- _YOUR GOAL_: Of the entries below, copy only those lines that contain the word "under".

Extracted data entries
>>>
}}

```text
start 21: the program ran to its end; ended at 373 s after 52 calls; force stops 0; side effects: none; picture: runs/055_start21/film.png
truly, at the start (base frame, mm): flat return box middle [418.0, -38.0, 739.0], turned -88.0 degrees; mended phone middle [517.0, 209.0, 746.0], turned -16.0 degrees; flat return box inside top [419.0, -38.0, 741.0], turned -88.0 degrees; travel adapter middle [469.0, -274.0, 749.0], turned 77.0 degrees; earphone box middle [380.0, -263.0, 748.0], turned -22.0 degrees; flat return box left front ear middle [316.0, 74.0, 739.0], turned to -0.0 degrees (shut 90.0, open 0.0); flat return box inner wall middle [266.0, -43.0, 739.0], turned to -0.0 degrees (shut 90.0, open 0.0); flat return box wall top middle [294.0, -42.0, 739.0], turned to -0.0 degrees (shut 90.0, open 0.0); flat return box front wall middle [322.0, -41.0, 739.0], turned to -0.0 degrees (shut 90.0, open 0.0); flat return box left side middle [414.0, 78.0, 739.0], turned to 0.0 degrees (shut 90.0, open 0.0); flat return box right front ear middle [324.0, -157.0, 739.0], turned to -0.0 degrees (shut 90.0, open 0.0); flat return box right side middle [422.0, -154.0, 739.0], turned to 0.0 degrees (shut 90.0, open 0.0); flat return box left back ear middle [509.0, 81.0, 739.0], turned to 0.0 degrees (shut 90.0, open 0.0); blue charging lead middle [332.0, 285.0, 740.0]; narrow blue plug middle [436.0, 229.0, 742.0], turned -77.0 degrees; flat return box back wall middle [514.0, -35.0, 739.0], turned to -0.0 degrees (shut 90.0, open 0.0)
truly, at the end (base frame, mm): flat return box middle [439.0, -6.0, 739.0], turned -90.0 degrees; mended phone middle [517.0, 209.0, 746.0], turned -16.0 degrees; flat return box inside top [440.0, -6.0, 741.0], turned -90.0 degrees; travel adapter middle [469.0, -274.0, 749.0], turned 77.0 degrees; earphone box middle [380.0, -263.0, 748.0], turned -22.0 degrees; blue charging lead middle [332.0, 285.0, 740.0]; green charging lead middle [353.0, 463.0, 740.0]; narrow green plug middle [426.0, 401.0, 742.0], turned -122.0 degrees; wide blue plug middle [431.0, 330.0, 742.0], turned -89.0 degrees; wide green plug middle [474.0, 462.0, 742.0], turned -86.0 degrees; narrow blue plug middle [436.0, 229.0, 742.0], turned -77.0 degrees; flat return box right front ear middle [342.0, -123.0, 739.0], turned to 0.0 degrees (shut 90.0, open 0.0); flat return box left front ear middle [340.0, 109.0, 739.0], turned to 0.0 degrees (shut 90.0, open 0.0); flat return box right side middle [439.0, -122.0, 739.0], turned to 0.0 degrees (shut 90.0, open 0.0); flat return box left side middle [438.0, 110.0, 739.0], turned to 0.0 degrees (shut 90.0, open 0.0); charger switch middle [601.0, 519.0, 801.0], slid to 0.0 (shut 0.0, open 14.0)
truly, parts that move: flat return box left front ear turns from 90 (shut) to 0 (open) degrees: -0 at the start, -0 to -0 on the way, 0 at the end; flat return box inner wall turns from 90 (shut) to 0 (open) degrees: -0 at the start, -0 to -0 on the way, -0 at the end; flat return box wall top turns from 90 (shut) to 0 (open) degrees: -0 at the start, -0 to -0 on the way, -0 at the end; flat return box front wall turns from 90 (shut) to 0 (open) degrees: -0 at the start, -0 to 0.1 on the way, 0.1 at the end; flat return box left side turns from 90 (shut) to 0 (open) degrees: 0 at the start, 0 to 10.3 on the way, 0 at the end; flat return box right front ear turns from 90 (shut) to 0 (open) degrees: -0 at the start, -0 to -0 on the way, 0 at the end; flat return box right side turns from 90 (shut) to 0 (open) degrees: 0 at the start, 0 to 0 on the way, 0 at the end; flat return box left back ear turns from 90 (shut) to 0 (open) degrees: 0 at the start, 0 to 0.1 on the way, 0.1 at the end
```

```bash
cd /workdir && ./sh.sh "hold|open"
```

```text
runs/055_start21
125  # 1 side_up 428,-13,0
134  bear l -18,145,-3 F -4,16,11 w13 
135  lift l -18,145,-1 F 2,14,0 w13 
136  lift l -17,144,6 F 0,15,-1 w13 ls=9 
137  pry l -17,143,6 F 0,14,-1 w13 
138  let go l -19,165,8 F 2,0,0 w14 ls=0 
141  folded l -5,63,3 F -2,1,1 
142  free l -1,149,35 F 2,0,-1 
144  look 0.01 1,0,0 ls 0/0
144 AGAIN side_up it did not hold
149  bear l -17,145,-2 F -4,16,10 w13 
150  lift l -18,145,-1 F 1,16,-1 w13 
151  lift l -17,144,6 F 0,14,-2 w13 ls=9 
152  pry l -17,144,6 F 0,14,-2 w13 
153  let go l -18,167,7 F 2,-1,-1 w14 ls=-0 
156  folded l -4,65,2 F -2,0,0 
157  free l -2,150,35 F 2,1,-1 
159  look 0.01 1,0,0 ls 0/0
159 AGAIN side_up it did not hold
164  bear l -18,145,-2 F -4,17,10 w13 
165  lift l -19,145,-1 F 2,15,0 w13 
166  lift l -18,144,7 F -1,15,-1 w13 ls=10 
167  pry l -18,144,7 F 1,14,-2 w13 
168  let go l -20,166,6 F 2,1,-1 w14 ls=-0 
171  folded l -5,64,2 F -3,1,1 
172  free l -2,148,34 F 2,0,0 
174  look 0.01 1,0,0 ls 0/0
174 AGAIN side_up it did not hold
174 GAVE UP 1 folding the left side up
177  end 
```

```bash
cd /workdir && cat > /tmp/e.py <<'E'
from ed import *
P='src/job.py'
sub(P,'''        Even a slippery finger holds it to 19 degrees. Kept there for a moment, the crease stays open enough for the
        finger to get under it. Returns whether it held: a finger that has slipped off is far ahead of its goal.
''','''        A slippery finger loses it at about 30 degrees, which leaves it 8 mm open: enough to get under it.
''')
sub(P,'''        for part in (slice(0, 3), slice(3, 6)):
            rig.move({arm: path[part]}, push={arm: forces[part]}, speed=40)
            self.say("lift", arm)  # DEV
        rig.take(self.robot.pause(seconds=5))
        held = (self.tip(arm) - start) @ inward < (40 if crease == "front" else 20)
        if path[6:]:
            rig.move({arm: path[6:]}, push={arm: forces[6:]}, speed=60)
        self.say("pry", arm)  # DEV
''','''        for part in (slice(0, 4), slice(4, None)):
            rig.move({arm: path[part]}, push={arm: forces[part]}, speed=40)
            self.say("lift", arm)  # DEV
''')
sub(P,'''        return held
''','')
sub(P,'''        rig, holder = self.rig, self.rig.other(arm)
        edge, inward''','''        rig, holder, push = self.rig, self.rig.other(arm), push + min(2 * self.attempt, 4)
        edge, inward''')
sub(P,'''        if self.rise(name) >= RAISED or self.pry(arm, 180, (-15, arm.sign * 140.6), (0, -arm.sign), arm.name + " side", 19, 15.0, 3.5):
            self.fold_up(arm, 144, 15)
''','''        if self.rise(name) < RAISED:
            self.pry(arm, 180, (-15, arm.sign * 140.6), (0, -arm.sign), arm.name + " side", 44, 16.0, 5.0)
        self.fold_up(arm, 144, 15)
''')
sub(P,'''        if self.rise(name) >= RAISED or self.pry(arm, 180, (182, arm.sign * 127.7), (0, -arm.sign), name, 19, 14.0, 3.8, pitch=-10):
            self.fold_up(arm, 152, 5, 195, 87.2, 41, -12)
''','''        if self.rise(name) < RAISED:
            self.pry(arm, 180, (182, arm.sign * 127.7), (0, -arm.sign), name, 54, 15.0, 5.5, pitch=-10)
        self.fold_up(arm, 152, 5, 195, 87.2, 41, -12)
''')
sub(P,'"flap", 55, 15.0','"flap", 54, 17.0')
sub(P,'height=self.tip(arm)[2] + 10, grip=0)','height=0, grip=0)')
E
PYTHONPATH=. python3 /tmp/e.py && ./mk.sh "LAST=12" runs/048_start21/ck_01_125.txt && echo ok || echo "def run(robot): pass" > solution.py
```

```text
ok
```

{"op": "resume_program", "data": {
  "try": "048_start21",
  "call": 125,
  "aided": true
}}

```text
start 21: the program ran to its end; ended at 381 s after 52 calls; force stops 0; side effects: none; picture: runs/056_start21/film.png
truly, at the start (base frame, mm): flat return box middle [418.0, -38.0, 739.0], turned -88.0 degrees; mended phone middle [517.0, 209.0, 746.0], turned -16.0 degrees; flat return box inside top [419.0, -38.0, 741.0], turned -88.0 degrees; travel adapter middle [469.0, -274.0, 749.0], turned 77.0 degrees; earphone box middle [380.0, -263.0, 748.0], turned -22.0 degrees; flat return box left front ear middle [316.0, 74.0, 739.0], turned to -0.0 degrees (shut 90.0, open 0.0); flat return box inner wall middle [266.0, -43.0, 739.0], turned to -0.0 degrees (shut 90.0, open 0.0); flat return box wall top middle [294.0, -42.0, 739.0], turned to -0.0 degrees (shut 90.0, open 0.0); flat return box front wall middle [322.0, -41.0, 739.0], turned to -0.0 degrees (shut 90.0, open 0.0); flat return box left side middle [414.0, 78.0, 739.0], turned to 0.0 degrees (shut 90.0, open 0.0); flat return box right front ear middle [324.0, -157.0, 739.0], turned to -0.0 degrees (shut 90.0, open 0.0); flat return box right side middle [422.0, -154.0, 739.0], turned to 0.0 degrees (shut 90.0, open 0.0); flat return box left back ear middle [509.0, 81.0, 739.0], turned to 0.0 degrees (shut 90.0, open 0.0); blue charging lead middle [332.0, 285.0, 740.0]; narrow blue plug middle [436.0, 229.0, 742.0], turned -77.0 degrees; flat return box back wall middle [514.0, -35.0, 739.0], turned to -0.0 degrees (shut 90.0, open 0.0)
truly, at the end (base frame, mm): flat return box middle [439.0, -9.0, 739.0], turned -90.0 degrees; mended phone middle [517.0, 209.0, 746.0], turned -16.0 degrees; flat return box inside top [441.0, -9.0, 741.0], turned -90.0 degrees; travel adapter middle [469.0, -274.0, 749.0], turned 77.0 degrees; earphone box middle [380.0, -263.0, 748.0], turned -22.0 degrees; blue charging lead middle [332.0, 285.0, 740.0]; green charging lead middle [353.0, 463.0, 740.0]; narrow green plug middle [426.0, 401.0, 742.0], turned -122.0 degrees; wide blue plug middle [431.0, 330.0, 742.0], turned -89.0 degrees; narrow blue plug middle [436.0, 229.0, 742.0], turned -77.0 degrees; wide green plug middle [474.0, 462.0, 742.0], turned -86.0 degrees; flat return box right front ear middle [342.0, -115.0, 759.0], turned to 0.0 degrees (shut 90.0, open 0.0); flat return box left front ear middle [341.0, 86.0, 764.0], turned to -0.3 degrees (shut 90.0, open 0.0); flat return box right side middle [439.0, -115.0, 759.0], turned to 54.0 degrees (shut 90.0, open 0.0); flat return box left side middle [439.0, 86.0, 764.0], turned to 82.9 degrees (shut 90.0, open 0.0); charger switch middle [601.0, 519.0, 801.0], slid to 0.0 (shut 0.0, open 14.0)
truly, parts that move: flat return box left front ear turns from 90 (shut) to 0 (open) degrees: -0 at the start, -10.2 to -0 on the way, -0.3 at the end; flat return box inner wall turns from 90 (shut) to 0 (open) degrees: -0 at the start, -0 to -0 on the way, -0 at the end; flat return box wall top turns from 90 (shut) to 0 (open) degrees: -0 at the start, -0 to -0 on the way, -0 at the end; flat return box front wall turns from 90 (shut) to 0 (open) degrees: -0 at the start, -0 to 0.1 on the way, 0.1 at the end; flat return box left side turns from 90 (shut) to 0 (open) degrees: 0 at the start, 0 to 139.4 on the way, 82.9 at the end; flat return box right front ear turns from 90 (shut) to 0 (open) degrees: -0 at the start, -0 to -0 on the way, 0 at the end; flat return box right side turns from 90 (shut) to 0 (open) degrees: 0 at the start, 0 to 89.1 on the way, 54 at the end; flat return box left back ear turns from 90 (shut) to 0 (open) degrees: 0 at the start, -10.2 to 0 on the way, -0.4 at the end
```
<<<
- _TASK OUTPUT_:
        finger to get under it. Returns whether it held: a finger that has slipped off is far ahead of its goal.
''','''        A slippery finger loses it at about 30 degrees, which leaves it 8 mm open: enough to get under it.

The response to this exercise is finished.